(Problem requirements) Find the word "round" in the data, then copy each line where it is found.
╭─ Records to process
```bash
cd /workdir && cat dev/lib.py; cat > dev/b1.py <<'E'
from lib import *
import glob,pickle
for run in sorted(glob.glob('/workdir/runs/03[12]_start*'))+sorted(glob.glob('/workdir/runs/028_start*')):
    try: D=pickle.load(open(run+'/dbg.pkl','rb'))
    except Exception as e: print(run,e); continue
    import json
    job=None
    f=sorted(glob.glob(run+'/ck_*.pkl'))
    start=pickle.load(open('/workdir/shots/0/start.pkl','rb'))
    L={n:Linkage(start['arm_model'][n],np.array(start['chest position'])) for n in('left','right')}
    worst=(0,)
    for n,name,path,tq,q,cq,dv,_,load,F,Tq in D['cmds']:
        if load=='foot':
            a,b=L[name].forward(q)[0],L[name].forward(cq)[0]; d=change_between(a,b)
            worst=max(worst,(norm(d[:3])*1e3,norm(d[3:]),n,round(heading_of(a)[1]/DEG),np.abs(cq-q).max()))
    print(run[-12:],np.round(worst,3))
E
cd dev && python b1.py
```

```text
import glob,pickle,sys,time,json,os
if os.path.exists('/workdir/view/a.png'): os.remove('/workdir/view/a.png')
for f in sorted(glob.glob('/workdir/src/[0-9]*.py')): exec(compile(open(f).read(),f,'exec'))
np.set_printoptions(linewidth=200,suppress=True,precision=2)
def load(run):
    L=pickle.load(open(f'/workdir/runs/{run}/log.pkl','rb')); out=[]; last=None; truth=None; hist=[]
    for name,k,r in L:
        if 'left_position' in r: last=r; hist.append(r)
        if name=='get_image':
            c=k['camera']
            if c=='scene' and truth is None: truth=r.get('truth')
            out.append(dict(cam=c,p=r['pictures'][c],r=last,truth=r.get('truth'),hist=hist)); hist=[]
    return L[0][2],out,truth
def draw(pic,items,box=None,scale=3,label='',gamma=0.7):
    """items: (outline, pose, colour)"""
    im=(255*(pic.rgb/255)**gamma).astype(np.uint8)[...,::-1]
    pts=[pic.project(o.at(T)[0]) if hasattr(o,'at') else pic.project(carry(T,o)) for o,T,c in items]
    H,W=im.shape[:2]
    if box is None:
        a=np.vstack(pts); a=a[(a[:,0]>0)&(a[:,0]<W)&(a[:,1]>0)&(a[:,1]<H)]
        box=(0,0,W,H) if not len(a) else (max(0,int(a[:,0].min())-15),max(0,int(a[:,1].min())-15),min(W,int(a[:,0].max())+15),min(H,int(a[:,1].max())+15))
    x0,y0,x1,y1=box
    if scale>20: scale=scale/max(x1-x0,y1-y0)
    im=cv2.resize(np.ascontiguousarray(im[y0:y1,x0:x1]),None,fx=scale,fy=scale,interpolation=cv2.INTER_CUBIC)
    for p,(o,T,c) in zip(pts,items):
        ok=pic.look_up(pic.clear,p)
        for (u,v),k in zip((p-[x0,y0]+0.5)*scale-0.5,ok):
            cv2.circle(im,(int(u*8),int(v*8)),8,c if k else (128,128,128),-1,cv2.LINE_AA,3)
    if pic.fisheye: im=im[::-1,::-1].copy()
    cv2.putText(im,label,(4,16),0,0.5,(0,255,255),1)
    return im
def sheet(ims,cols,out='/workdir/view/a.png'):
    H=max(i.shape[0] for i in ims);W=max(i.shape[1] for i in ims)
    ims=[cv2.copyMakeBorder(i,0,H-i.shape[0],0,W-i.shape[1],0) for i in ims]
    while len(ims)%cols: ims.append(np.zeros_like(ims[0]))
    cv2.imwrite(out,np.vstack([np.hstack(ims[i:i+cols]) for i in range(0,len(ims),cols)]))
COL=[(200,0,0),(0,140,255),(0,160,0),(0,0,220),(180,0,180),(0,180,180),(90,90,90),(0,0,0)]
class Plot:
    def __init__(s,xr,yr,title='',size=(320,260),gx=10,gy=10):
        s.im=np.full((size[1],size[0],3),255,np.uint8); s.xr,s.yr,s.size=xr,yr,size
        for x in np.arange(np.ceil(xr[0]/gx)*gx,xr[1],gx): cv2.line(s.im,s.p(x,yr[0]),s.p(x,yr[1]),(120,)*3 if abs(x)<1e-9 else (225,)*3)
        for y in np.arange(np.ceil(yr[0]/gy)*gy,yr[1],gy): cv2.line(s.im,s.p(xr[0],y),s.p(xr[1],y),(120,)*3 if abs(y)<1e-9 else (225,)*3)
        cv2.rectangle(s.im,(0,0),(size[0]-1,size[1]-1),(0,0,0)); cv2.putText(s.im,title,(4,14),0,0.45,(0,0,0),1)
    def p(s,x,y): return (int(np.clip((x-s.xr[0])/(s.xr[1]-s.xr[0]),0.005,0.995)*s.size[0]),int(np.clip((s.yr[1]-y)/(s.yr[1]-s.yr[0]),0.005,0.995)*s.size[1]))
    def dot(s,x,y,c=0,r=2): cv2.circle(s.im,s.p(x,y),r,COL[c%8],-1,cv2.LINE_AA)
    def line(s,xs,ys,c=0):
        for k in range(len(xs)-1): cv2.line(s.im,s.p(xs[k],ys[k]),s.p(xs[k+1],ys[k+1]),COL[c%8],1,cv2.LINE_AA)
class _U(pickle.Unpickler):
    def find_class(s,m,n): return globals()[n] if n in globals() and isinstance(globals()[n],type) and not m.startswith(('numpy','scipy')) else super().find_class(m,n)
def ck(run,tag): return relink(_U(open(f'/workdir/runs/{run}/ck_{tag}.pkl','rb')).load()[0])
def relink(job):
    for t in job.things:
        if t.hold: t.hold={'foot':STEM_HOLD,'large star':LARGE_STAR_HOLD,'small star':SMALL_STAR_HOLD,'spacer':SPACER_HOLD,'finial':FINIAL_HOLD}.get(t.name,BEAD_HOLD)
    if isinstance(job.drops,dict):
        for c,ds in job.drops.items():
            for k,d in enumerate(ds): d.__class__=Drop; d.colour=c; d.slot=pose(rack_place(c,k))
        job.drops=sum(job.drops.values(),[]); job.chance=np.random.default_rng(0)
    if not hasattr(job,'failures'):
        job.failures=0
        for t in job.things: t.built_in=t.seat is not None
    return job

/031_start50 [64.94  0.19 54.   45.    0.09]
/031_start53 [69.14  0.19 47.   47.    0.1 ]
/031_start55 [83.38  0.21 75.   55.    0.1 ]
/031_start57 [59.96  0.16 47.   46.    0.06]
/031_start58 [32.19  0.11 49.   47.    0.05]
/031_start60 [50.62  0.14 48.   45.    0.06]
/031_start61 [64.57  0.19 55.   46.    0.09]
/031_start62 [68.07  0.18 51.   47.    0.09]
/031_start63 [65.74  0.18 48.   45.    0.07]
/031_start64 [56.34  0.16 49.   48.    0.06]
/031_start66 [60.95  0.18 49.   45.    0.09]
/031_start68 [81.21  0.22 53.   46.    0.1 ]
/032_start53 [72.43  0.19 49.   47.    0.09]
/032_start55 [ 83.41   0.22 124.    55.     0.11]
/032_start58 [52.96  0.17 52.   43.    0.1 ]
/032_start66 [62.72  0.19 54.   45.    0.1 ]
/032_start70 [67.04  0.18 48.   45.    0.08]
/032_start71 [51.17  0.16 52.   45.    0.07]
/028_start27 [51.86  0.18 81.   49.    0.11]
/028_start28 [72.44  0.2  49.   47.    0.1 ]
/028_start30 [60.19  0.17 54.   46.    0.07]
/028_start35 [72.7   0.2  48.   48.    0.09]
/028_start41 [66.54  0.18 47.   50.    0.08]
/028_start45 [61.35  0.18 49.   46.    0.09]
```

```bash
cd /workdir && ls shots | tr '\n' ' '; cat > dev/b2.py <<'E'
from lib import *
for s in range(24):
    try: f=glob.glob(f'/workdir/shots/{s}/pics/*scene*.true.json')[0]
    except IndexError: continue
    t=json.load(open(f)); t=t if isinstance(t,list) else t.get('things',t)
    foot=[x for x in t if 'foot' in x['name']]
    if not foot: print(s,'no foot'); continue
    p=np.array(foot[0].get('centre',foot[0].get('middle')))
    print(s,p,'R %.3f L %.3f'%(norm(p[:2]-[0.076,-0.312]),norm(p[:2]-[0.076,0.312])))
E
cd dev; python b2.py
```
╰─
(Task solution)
            worst=max(worst,(norm(d[:3])*1e3,norm(d[3:]),n,round(heading_of(a)[1]/DEG),np.abs(cq-q).max()))
    print(run[-12:],np.round(worst,3))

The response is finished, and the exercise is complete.